Oh V-Day. If only you were that easy....
Yep. It’s Valentine’s Day and I’m single. I am really excited to watch you get flowers at the office and listen to you complain about where you’re going to dinner. I’m feeling very sympathetic that you couldn’t get into that other place you wanted because Mister Schleppy McProcrastinator-Pants waited until the day before to make a reservation. I’m happy to tell you all about the delicious meal I had there since my lover’s name is Food. I love to make out with Food. He’s so hot, except when he’s well, gelato or something like that. I can totally understand why you’ll be returning that Dooney & Bourke because he should know you by now. You like Dolce & Gabbana, right? Shame on that idiot for mixing up his D-brands! Oh, you don’t really like the Swarovski crystal Hello Kitty bauble hanging off your neck because you wanted that key pendant from Tiffany & Co.? Whoopdeefriggin’ doo. Keep it up, lady, and that bauble of yours is about to become a noose.

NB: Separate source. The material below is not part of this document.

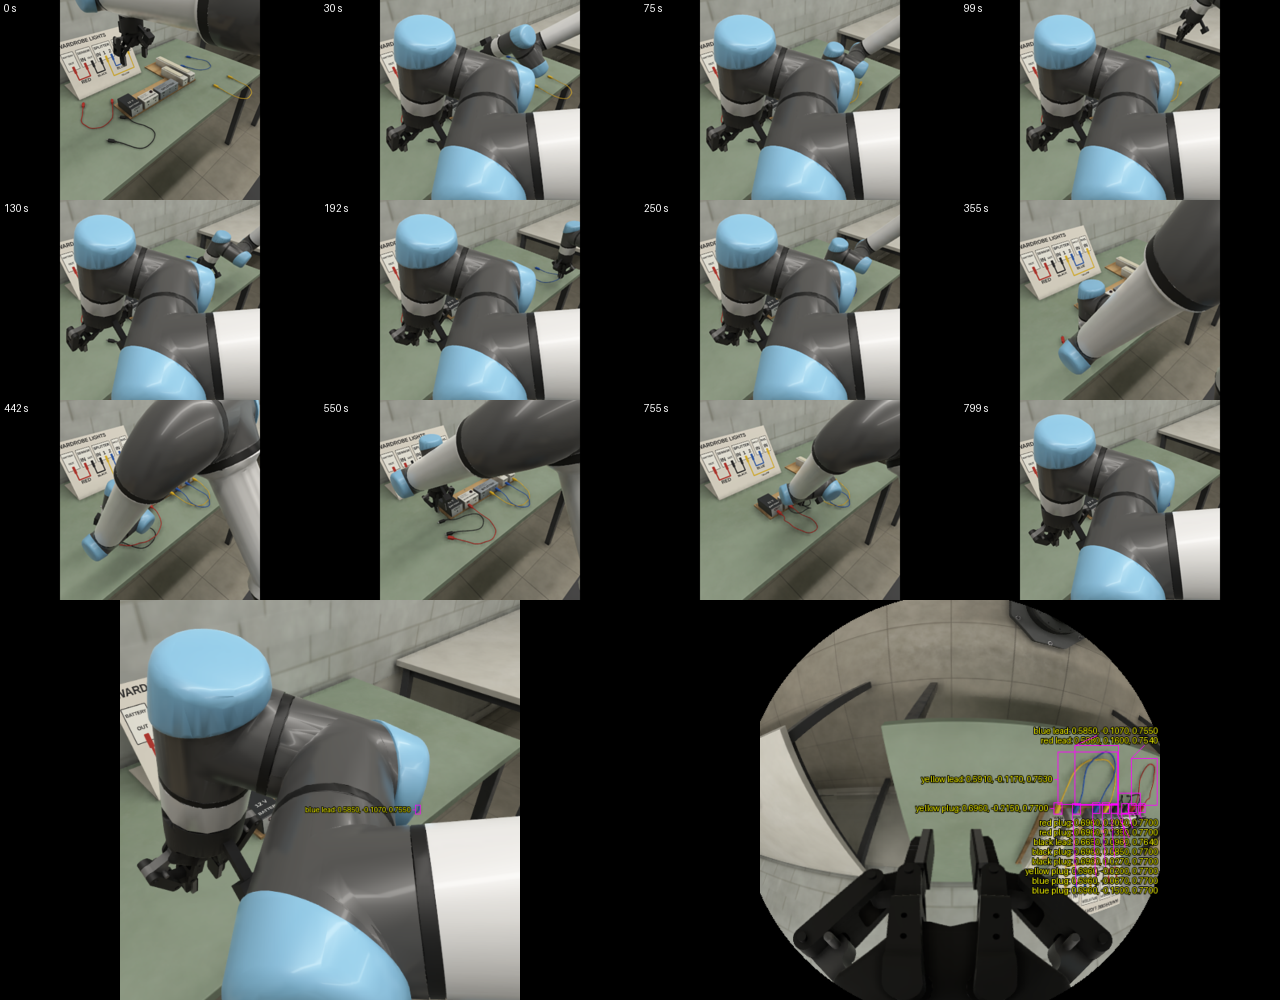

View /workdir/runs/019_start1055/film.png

Whoa. Lady Sensory is kind of a cranky snatch today. Sorry about that little rant. It’s just…well… I’m going to get straight to the point. I got this in the mail from none other than my father, the infamous Crazy Bob:
I have no words. Wait, apparently I do if I'm writing about this....
Nothing says Happy Valentine’s Day to your single daughter quite like a snide, sniping comment disguised as a gift of “clarity” bath salts.
I’m taking in it stride. To prove that I know what I want, I’m going to make a list of top 12 things that I absolutely do NOT want. Yeah. That’s called irony. It’s also called a process of elimination. Men, please take note – if you see something that describes you on the list below, keep right on walking. Do not pass go. Do not collect $200.
Lady Sensory’s 12 Deadly Dealbreakers:
12) You are too old. Trust me, if you look like Papa Smurf or Daddy Warbucks, you are too old for me. I don’t care that I’m thirty-something. I’m not desperate. If you could be my father, you are too old for me. People can become baby-daddies at a relatively young age. I don’t buy into that whole May-December romance bit. If you were in high school when I was playing with my Sea-Wees in the bathtub, then you are too old for me. This also goes the other way. I’m no cougar. I just want to be able to laugh about M.C. Hammer pants with you. I’d like to look back at our previous lives and marvel at how my big nineties-hair complements your Seattle grunge flannel. A range of three to five years older or younger than I am seems pretty fair and reasonable.
11) You are incarcerated or have been incarcerated. Do I really need to explain this? No, I don’t think so.
10) You are dumber than a box of rocks. Examples include not knowing the difference between the following: to, too and two; their, they’re and there; your and you’re. Yes, I do need you to be able to articulate that you are crazy about me and I’d definitely like it to read above the third-grade level. Please also note the correct spelling of the word, definitely.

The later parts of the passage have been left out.